The title sequence is superb. Done along 60s retro style lines (think Catch Me If You Can), it takes in the entire canon of Tintin stories, blending them seamlessly and elegantly. Anyone acquainted with Tintin would have spotted their favourite moment, and newcomers could have marvelled at the breadth of Hergé’s imagination.

In a cruel twist, this perfection is responsible for the undoing of the entire movie. For whilst an intro lends itself to montage, two-hour long films rarely do. Spielberg has ruined Tintin.

Gone is the subtle humour of the books, gone have the carefully crafted characters. Worst of all, gone has the story. The Secret of the Unicorn, on which the movie is generously based, has kidnapping, car chases, door-step shootings, gunfights, leaps of intuition, humour and a fight to the death with a pirate on the historical high seas.

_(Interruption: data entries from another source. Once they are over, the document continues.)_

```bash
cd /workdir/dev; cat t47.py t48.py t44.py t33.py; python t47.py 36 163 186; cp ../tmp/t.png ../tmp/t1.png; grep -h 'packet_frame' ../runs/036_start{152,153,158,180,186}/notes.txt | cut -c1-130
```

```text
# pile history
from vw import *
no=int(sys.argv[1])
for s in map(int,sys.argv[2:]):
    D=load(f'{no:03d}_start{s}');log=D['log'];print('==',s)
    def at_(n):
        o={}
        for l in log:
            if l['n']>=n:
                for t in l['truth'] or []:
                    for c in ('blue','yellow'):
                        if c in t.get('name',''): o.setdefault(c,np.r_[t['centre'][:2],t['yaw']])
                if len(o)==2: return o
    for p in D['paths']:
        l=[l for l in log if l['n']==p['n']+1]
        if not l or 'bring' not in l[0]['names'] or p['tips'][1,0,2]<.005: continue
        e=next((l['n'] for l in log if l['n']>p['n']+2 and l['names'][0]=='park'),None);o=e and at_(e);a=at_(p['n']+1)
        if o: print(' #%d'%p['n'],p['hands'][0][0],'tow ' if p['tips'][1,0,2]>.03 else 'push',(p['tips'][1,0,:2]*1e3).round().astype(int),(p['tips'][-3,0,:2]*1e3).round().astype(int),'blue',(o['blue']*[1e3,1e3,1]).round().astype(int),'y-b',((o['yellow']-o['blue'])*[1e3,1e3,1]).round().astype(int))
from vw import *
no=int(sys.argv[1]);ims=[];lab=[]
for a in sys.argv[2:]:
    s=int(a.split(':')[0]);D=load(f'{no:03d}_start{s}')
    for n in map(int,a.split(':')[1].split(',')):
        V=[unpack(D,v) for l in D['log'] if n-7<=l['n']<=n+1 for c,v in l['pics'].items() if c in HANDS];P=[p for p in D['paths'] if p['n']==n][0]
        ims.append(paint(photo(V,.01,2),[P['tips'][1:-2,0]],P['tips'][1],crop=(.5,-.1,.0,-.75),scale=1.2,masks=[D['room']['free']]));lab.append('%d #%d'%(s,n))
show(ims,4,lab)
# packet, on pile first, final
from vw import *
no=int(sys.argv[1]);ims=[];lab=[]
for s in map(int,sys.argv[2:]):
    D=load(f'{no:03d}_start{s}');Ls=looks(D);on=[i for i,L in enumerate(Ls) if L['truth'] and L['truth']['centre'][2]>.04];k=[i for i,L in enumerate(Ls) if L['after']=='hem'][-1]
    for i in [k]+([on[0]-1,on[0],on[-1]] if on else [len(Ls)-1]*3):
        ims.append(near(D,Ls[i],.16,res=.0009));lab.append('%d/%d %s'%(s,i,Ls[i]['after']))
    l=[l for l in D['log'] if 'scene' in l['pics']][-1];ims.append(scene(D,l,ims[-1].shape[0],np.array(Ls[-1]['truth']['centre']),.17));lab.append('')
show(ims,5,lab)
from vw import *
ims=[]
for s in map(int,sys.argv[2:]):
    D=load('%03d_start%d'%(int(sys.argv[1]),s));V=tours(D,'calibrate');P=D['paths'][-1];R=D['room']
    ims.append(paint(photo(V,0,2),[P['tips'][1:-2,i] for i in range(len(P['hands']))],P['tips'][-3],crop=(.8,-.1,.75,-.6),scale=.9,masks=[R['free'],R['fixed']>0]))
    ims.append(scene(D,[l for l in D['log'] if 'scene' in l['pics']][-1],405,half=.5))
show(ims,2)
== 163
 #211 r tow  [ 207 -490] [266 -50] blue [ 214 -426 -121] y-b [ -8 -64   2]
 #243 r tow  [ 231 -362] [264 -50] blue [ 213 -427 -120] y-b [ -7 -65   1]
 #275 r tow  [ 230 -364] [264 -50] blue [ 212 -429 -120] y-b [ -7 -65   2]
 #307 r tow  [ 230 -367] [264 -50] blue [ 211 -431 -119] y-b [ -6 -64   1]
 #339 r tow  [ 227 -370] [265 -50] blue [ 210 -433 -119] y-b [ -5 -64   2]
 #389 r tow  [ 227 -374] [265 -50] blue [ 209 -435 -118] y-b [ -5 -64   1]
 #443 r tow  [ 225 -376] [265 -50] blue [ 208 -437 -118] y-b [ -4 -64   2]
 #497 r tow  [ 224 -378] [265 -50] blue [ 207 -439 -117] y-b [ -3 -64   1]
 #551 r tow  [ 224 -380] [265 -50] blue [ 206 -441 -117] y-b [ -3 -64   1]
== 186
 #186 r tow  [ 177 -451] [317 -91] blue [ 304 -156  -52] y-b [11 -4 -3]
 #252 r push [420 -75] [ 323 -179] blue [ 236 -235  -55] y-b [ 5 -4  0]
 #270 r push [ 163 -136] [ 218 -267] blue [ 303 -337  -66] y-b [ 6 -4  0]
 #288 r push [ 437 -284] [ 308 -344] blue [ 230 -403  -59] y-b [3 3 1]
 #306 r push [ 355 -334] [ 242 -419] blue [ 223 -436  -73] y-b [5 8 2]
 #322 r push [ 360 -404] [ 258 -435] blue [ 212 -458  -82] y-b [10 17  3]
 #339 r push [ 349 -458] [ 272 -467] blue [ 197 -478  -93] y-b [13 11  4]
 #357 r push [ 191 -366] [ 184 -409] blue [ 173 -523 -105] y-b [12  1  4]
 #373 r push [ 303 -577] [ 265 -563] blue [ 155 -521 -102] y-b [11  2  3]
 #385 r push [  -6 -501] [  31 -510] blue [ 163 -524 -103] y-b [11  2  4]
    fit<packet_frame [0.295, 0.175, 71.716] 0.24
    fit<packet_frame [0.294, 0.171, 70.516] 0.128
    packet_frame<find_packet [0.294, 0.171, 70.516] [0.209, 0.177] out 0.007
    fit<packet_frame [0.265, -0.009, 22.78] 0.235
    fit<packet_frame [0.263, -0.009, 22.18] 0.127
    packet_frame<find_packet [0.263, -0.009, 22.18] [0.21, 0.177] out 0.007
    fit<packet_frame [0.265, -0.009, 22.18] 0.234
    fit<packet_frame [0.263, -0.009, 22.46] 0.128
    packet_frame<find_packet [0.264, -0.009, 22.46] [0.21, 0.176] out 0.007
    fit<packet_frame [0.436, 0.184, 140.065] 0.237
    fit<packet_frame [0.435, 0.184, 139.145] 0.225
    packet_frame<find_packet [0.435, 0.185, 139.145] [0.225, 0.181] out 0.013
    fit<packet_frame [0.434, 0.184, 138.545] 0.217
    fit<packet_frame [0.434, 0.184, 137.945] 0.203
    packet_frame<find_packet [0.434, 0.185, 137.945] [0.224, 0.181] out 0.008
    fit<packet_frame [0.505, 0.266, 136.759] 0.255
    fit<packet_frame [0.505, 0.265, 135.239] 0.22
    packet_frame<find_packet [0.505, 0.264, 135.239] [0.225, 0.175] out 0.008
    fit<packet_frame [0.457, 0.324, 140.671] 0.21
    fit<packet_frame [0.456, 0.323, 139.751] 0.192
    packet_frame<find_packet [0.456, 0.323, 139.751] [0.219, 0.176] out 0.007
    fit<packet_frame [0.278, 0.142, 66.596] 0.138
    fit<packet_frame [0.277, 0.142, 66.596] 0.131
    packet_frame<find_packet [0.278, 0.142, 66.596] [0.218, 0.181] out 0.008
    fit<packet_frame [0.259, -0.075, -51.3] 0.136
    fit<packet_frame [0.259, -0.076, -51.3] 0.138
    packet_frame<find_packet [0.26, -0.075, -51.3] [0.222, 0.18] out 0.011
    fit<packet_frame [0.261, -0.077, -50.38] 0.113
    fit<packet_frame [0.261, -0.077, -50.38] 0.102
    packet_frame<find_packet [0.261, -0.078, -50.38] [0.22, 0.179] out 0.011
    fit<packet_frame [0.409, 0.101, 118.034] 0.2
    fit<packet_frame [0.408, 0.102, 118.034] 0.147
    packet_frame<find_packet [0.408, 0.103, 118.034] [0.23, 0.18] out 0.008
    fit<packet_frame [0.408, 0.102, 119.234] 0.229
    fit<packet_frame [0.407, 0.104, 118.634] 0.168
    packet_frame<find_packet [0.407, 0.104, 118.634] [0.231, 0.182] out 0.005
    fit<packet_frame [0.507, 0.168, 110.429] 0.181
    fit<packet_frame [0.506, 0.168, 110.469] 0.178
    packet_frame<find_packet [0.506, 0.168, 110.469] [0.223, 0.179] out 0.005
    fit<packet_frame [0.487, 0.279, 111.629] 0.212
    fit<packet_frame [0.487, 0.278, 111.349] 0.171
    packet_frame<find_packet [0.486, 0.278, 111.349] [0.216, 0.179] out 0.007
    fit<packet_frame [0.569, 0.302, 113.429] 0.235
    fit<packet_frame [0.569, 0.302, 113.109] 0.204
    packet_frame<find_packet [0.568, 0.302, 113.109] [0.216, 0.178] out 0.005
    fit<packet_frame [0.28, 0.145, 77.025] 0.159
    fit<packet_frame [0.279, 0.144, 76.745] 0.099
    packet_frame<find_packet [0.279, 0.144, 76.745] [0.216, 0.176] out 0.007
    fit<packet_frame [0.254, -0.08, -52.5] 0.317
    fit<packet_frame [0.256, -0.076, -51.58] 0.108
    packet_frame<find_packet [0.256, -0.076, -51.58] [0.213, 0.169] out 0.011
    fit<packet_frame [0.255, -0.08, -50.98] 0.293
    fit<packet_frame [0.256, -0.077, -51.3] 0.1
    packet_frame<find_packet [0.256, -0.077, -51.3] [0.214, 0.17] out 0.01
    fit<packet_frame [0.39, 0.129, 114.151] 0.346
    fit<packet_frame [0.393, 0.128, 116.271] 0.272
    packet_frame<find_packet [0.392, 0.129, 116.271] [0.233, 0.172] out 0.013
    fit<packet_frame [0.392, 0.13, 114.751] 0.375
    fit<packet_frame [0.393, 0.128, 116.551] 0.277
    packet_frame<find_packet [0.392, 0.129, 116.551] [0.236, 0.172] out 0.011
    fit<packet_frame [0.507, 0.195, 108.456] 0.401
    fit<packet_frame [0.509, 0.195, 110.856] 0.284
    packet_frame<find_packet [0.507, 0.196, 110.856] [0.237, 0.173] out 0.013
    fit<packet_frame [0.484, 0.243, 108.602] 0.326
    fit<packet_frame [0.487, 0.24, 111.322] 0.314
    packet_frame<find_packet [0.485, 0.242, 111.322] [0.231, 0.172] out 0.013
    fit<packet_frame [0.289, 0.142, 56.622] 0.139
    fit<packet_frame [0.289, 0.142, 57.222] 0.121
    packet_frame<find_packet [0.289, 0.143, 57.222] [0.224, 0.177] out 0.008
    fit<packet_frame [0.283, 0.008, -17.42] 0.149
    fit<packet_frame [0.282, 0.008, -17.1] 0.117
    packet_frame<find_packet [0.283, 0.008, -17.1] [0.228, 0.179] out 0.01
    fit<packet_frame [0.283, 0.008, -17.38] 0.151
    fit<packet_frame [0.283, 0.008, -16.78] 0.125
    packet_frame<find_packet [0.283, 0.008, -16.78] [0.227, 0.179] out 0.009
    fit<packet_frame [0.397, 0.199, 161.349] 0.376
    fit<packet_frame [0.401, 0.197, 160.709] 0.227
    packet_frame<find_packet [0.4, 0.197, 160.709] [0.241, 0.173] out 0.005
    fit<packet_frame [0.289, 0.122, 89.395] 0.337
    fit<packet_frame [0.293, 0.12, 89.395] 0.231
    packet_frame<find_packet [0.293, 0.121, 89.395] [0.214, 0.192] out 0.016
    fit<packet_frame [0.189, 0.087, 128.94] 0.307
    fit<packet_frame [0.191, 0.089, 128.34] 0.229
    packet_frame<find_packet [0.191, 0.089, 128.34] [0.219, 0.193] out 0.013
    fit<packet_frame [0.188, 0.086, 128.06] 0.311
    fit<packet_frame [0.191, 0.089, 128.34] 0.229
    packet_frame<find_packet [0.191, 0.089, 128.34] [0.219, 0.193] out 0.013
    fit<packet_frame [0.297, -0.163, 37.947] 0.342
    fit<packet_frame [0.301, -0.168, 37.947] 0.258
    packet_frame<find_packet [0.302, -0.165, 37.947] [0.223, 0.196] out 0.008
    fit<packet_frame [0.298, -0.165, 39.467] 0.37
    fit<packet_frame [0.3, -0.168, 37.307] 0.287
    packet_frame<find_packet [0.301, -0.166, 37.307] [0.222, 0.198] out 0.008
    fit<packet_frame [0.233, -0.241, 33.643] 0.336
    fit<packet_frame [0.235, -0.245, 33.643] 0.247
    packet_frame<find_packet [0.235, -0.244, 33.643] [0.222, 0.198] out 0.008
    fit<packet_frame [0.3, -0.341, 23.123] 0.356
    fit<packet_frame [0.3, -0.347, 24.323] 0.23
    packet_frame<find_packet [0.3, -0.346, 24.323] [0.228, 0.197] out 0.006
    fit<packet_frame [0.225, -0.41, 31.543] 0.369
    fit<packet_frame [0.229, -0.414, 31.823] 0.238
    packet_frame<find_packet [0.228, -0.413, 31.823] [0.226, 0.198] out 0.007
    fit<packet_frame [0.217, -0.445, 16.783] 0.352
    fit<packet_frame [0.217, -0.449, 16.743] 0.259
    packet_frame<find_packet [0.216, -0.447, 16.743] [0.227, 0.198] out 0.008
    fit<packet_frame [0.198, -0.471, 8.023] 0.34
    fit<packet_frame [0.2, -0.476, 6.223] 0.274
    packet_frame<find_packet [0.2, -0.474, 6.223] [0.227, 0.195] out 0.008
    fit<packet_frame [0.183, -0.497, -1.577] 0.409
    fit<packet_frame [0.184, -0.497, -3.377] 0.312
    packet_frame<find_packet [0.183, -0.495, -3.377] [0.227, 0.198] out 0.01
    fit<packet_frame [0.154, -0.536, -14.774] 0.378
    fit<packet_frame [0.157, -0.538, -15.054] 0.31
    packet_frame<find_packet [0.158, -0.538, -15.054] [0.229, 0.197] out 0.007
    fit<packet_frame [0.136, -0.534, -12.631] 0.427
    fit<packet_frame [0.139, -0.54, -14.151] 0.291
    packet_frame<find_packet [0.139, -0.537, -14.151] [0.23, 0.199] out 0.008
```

But this evidently wasn’t enough for writers Stephen Moffat (Sherlock, Dr Who) and Edgar Wright (Hot Fuzz et al), who take the plot and then casually throw it out the window.

Instead, they shamelessly pilfer at least six other books to satisfy Spielberg’s insatiable need for action, forcing them together in an ugly polyamorous marriage, tying the knot with some truly terrible dialogue. Not content with bastardization, the two rewrite a minor character (who appears for all of two pages) as a plotting, viscious super-villain.

Such a glut of Tintin memorabilia was horrifying, but gripping: I sat there wondering which story would crop up next on the Generation Game conveyor belt: will it be the fluffy toy? No, its Land of Black Gold, and now The Calculus Affair.

To give Spielberg some credit, it was very pretty. Hergé’s pastel palette is retained to great effect, and a few scene-changes were a joy. But 3D film doesn’t bring characters to life on its own. Hergé did that effortlessly and beautifully – I’d go and read those if I were you.